Jon Heyman of SI.com reports that the Rays have agreed to terms with both Johnny Damon and Manny Ramirez, pending physicals.

According to Heyman, Damon will receive a $5.25 million base salary with $750,000 worth of incentives based on attendance. Ramirez will get $2 million guaranteed. That’s right. Just $2 million. I think we have a new winner for best bargain contract of the offseason.

Are we sure the Rays are in rebuilding mode? Goodness.
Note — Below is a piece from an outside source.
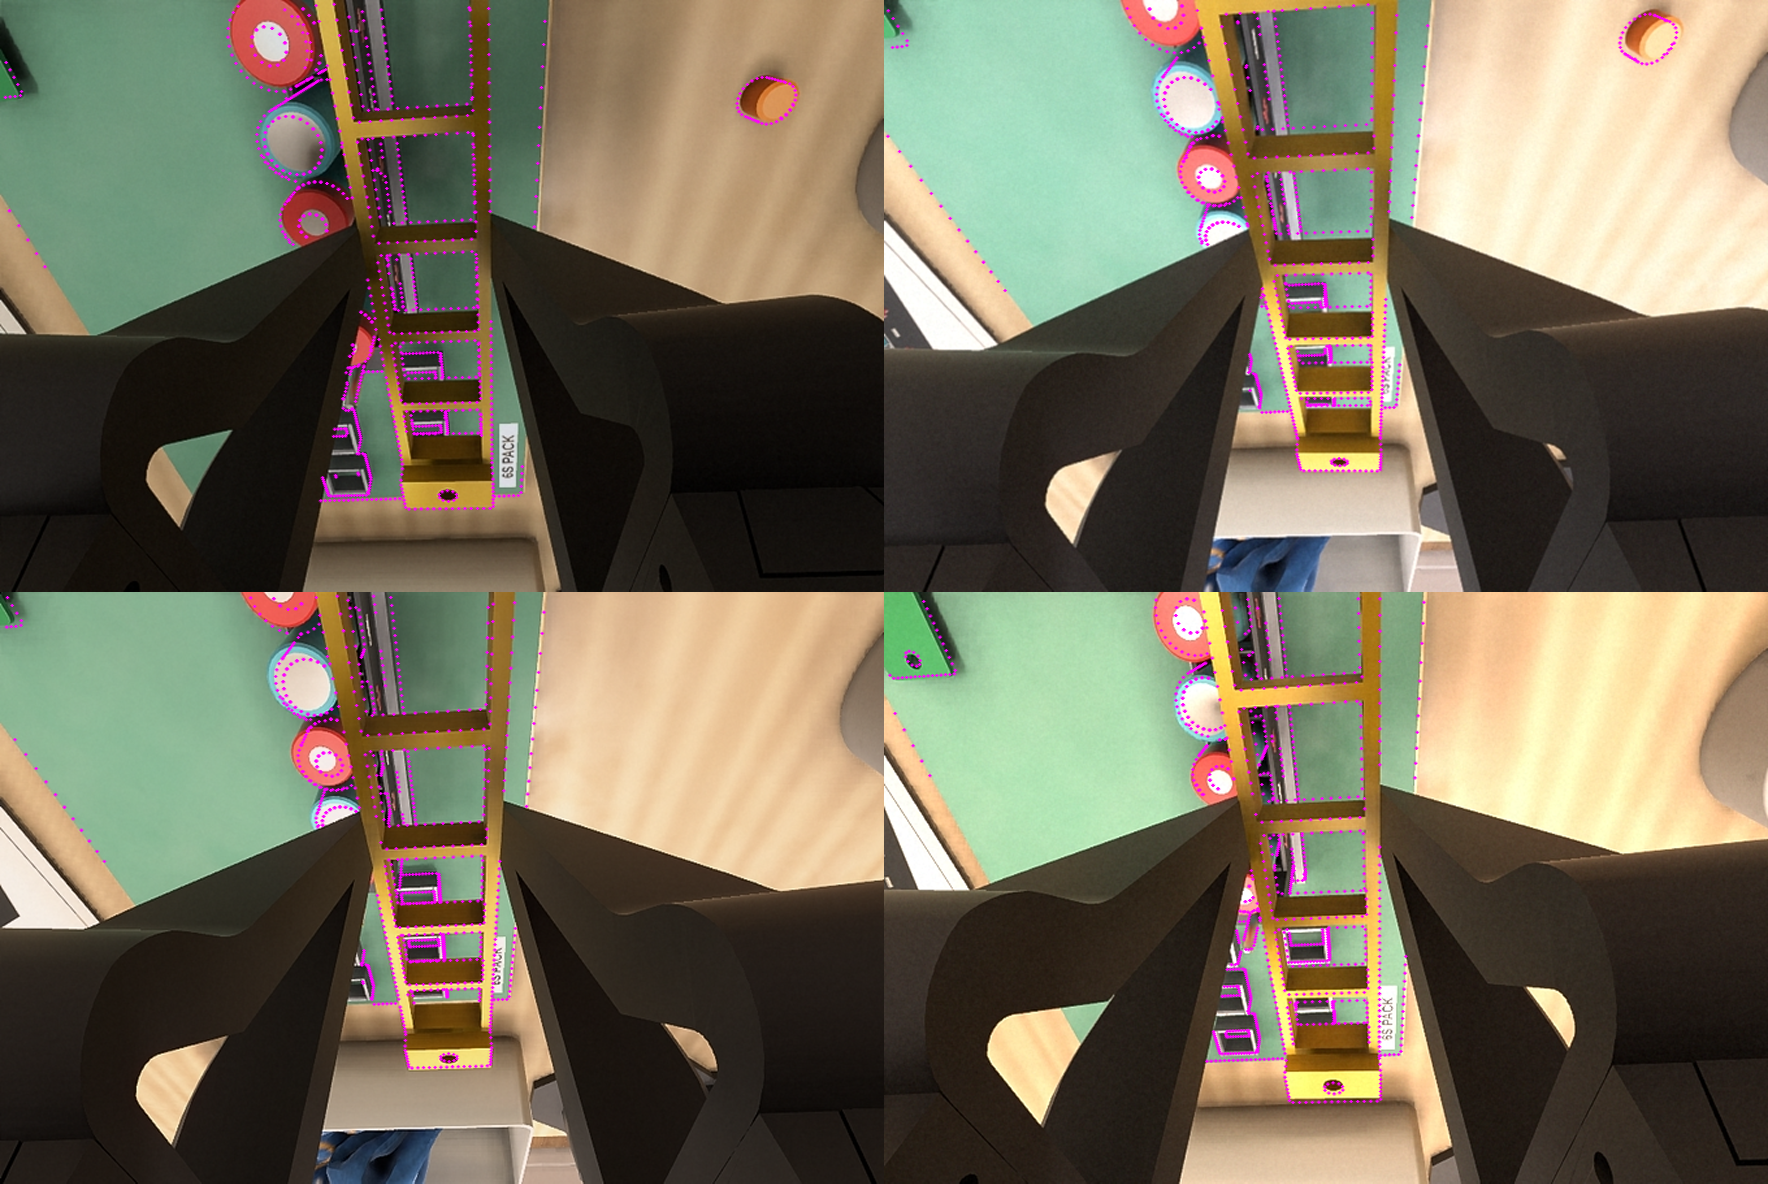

The American League East should be fun to watch this season.

Anyway, the additions of Damon and Ramirez all but guarantee that top prospect outfielder Desmond Jennings will begin the season with Triple-A Durham.

It’s not clear if Damon or Ramirez will be the primary left fielder in Tampa Bay, but let’s just state the obvious and say that either would be a tremendous downgrade from Carl Crawford.

UPDATE: Ken Davidoff of New York Newsday writes that agent Scott Boras conceived the idea of Damon and Ramirez as a package deal. Yeah, Damon’s deal isn’t necessarily a bargain, but at the combined price of $7.25 million, can you really complain?

UPDATE II: Enrique Rojas of ESPN Deportes reports that Ramirez’s contract does not include any incentives. So, it’s a flat $2 million. Jeff Francoeur is making more ($2.5 million) than Ramirez this season. Just saying. He’ll take his physical with the Rays on Monday.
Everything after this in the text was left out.